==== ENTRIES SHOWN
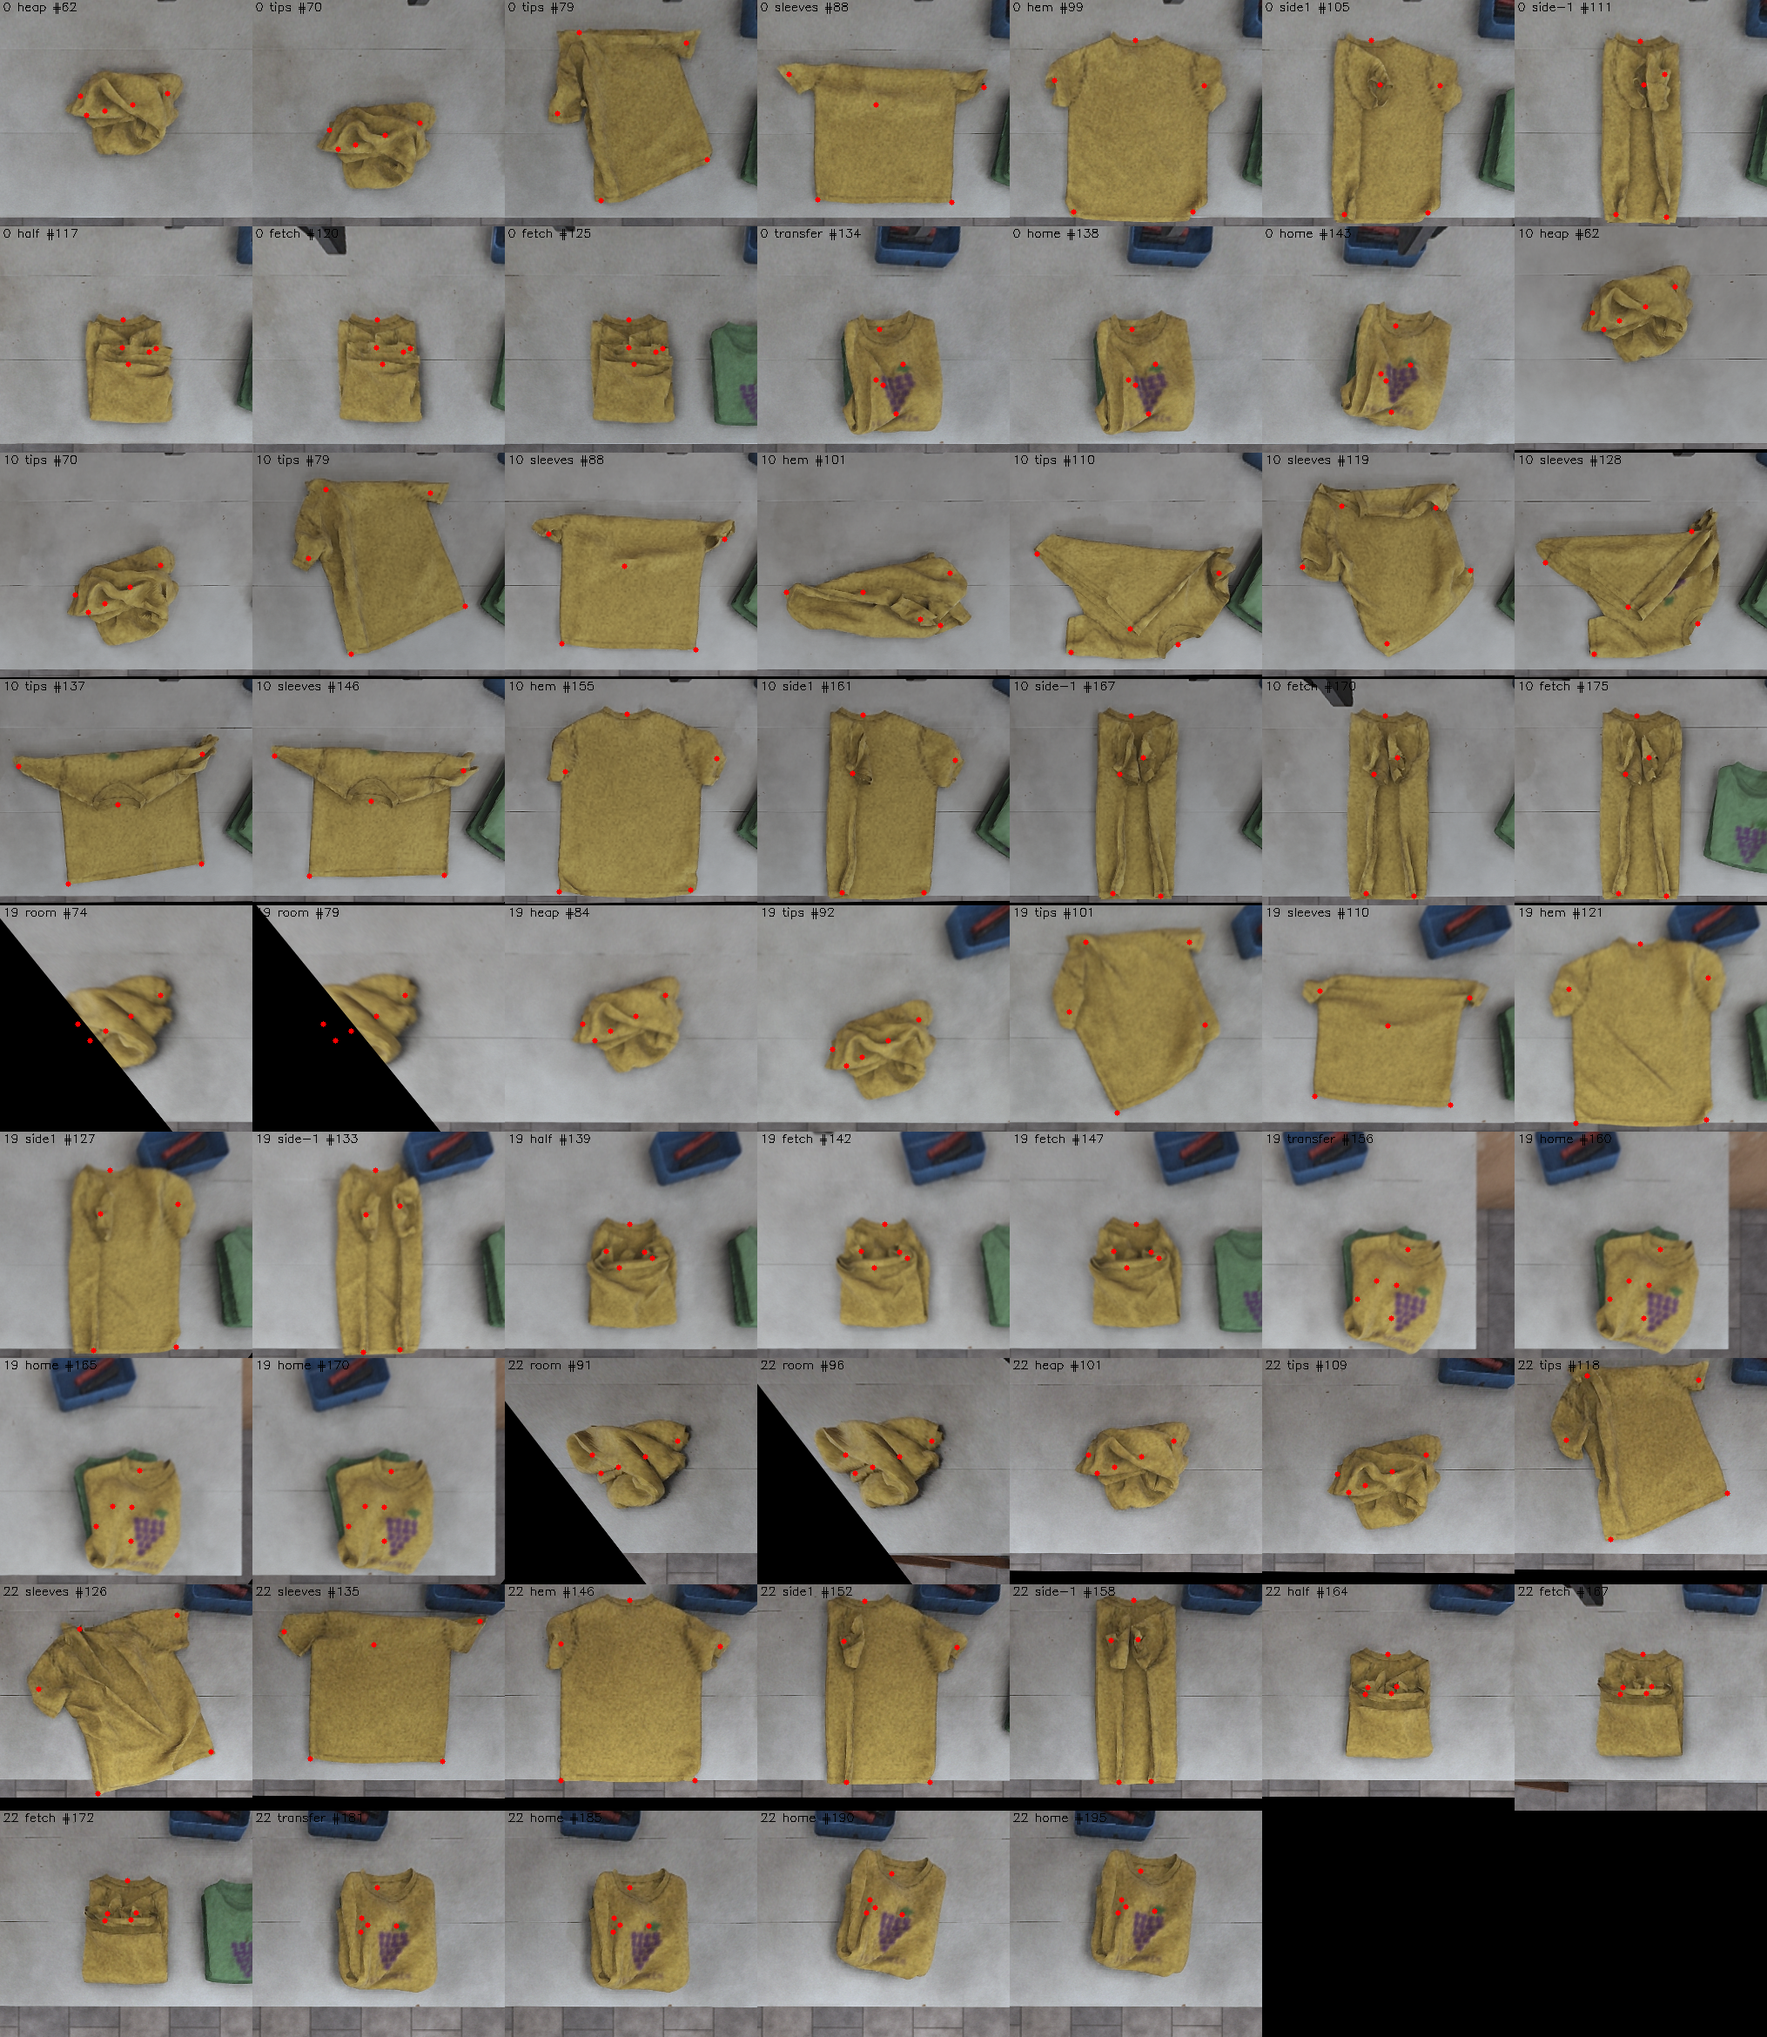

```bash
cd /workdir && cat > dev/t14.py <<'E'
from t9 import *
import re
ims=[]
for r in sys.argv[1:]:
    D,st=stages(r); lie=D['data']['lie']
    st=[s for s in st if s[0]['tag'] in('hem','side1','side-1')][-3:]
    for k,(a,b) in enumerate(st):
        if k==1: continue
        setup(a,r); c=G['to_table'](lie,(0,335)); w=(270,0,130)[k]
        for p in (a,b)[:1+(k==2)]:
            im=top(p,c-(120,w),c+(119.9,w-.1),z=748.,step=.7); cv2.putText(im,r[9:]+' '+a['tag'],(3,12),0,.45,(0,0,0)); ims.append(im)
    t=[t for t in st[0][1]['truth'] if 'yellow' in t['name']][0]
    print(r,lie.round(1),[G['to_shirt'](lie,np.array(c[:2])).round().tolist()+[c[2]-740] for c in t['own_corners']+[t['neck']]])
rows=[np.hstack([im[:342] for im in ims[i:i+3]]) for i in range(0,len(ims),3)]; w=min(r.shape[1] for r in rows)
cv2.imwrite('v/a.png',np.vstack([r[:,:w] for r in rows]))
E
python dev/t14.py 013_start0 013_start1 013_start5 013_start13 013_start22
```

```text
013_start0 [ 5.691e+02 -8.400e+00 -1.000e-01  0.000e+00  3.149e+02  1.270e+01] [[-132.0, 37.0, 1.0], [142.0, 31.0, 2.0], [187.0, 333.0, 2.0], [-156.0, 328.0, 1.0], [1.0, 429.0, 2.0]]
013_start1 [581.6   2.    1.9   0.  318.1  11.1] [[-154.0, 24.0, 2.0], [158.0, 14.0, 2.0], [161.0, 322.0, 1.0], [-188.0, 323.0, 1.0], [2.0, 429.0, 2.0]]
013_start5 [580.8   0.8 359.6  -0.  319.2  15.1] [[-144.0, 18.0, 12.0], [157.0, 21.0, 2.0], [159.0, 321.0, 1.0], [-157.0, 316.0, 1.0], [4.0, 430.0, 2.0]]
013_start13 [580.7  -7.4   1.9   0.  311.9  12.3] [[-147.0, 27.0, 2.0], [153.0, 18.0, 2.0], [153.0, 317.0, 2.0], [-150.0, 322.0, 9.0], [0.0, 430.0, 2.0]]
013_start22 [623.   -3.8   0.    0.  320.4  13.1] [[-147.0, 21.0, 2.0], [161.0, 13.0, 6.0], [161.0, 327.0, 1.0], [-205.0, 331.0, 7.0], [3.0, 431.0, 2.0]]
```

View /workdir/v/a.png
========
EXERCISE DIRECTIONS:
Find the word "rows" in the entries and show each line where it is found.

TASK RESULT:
rows=[np.hstack([im[:342] for im in ims[i:i+3]]) for i in range(0,len(ims),3)]; w=min(r.shape[1] for r in rows)
cv2.imwrite('v/a.png',np.vstack([r[:,:w] for r in rows]))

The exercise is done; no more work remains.